Virtueller Rundgang durch die Ausstellung unter https://www.hdgbw.de/ausstellungen/ausstellungsarchiv/1-weltkrieg-und-die-sinne/
(05.08.2021). Siehe auch die Rezension von Thomas Thiemeyer, in:
H-Soz-Kult,
24.05.2014, https://www.hsozkult.de/exhibitionreview/id/rezausstellungen-194
(05.08.2021).
[2] Eine Wanderausstellung, u.a.
konzipiert von
Ute Frevert, der Direktorin des Forschungsbereichs „Geschichte der
Gefühle“ am
Max-Planck-Institut für Bildungsforschung in Berlin, thematisierte
2019, im
Jubiläumsjahr der Weimarer Demokratiegründung, „Die Macht der
Gefühle –
Deutschland 19 / 19“. Die in mehreren Sprachen erhältliche
Poster-Ausstellung
behandelt insgesamt 20 Gefühle, darunter auch Hass und Liebe; Gier
allerdings
nur in der Form der „Neugier“. Siehe den Flyer unter https://machtdergefuehle.de/wp-content/uploads/2019/03/DMDG_Broschu%CC%88re_micro_190204.pdf
(05.08.2021).
[3] Die Videoinstallation ist
auch Teil des
digitalen Angebots zur Ausstellung: https://www.hdgbw.de/ausstellungen/gierhassliebe/gier-ausstellung/
sowie unter https://www.youtube.com/watch?v=FMSHmQodswM
(05.08.2021).
[4] Als Standardwerk siehe Margit
Szöllösi-Janze, Fritz Haber 1868–1934. Eine Biographie, München
1998.
[5] 10 Minuten Gier:
Profitstreben.

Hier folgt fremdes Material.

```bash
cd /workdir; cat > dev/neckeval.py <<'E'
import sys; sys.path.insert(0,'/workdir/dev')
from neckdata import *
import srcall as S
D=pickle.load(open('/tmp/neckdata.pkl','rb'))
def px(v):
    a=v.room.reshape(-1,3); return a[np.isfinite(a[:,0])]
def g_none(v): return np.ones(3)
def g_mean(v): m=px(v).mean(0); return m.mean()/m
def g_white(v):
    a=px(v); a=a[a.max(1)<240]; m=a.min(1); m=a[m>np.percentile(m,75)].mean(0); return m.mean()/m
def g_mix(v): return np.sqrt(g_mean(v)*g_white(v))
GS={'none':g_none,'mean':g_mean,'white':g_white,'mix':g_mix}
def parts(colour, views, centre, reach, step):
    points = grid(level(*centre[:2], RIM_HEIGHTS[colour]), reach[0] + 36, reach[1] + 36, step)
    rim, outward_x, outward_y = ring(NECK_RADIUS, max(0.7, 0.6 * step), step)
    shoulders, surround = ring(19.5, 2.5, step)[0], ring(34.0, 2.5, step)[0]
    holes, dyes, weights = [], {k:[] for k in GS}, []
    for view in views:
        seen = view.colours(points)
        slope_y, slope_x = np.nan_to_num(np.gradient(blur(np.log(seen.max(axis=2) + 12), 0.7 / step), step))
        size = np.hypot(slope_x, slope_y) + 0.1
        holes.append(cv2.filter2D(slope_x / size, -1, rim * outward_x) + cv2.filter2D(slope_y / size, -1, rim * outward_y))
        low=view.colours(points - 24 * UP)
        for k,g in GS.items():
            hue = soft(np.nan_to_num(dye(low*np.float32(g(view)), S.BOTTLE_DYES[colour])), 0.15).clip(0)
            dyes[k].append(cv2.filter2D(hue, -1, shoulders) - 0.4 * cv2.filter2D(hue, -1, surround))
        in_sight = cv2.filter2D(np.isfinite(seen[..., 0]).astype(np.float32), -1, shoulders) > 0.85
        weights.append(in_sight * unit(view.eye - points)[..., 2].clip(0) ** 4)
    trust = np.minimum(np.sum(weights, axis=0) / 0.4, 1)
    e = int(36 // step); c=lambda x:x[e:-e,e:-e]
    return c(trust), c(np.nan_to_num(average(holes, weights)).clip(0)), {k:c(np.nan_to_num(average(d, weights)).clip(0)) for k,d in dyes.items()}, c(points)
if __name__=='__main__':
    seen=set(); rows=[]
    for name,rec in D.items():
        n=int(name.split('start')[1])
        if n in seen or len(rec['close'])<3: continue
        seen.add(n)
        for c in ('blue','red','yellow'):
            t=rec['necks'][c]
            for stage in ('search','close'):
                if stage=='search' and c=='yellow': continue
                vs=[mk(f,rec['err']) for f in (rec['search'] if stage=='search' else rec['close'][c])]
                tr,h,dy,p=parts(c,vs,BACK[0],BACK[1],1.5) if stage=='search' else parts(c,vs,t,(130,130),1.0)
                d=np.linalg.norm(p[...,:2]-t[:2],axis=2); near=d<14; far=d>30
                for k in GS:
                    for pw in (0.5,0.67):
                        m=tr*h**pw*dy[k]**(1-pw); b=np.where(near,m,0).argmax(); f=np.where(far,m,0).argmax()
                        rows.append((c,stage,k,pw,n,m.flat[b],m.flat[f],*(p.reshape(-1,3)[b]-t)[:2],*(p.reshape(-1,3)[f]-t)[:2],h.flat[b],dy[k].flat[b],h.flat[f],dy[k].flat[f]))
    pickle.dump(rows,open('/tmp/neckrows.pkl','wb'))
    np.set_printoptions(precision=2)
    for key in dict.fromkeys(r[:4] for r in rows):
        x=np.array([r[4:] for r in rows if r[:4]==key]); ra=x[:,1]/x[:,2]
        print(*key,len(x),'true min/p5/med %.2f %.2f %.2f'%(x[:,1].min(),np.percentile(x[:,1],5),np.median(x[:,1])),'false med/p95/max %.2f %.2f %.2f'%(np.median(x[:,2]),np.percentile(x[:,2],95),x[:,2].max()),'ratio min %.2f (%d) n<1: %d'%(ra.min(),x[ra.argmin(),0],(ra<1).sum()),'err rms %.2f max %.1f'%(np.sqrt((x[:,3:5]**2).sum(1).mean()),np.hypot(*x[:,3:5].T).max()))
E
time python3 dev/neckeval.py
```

Kurzführung
in der Ausstellung „Gier. Was uns bewegt“ mit Dr. Franziska
Dunkel, https://www.youtube.com/watch?v=bn-MgNoln9Y
(05.08.2021). Auf YouTube sind auch Kurzführungen der anderen
Ausstellungskuratoren zu sehen.
[6]https://www.hdgbw.de/ausstellungen/gierhassliebe/gier-ausstellung/
und https://www.hdgbw.de/ausstellungen/gierhassliebe/gier-digital/
(05.08.2021).
Zitation
Gudrun Kruip: Rezension zu: Gier. Was uns bewegt, 27.05.2021 –
19.09.2021 Haus
der Geschichte Baden-Württemberg, in: H-Soz-Kult, 14.08.2021, <www.hsozkult.de/exhibitionreview/id/rezausstellungen-381>.